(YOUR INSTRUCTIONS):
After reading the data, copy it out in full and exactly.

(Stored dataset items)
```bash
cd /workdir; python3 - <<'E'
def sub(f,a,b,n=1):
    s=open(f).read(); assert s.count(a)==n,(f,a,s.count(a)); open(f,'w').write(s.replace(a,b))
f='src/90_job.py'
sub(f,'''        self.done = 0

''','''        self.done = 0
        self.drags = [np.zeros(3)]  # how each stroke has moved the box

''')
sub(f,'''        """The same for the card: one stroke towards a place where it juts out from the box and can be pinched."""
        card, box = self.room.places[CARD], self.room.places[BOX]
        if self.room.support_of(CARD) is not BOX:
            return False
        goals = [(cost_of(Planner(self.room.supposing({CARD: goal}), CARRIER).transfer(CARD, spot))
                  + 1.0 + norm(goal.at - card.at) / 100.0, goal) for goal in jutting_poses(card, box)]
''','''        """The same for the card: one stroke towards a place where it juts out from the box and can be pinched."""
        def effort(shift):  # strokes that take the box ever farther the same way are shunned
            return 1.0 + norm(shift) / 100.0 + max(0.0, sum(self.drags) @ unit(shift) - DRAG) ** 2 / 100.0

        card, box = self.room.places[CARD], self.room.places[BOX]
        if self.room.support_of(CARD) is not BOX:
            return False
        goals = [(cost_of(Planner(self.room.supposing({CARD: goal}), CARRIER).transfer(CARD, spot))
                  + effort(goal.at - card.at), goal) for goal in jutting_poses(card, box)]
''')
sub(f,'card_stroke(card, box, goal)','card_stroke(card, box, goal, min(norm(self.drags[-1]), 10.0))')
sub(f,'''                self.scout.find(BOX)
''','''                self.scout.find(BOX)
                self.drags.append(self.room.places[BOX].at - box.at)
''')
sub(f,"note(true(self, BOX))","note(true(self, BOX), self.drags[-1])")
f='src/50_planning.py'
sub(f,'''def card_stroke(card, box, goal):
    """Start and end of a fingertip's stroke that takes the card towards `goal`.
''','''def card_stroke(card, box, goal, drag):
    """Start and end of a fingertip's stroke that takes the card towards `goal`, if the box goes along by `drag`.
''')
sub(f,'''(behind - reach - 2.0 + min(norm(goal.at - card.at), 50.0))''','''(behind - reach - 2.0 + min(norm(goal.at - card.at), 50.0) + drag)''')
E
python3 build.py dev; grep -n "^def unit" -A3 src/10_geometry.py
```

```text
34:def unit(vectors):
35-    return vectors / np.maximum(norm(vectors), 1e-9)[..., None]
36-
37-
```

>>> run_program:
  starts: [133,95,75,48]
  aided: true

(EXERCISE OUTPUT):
```bash
cd /workdir; python3 - <<'E'
def sub(f,a,b,n=1):
    s=open(f).read(); assert s.count(a)==n,(f,a,s.count(a)); open(f,'w').write(s.replace(a,b))
f='src/90_job.py'
sub(f,'''        self.done = 0

''','''        self.done = 0
        self.drags = [np.zeros(3)]  # how each stroke has moved the box

''')
sub(f,'''        """The same for the card: one stroke towards a place where it juts out from the box and can be pinched."""
        card, box = self.room.places[CARD], self.room.places[BOX]
        if self.room.support_of(CARD) is not BOX:
            return False
        goals = [(cost_of(Planner(self.room.supposing({CARD: goal}), CARRIER).transfer(CARD, spot))
                  + 1.0 + norm(goal.at - card.at) / 100.0, goal) for goal in jutting_poses(card, box)]
''','''        """The same for the card: one stroke towards a place where it juts out from the box and can be pinched."""
        def effort(shift):  # strokes that take the box ever farther the same way are shunned
            return 1.0 + norm(shift) / 100.0 + max(0.0, sum(self.drags) @ unit(shift) - DRAG) ** 2 / 100.0

        card, box = self.room.places[CARD], self.room.places[BOX]
        if self.room.support_of(CARD) is not BOX:
            return False
        goals = [(cost_of(Planner(self.room.supposing({CARD: goal}), CARRIER).transfer(CARD, spot))
                  + effort(goal.at - card.at), goal) for goal in jutting_poses(card, box)]
''')
sub(f,'card_stroke(card, box, goal)','card_stroke(card, box, goal, min(norm(self.drags[-1]), 10.0))')
sub(f,'''                self.scout.find(BOX)
''','''                self.scout.find(BOX)
                self.drags.append(self.room.places[BOX].at - box.at)
''')
sub(f,"note(true(self, BOX))","note(true(self, BOX), self.drags[-1])")
f='src/50_planning.py'
sub(f,'''def card_stroke(card, box, goal):
    """Start and end of a fingertip's stroke that takes the card towards `goal`.
''','''def card_stroke(card, box, goal, drag):
    """Start and end of a fingertip's stroke that takes the card towards `goal`, if the box goes along by `drag`.
''')
sub(f,'''(behind - reach - 2.0 + min(norm(goal.at - card.at), 50.0))''','''(behind - reach - 2.0 + min(norm(goal.at - card.at), 50.0) + drag)''')
E
python3 build.py dev; grep -n "^def unit" -A3 src/10_geometry.py
```

```text
34:def unit(vectors):
35-    return vectors / np.maximum(norm(vectors), 1e-9)[..., None]
36-
37-
```

>>> run_program:
  starts: [133,95,75,48]
  aided: true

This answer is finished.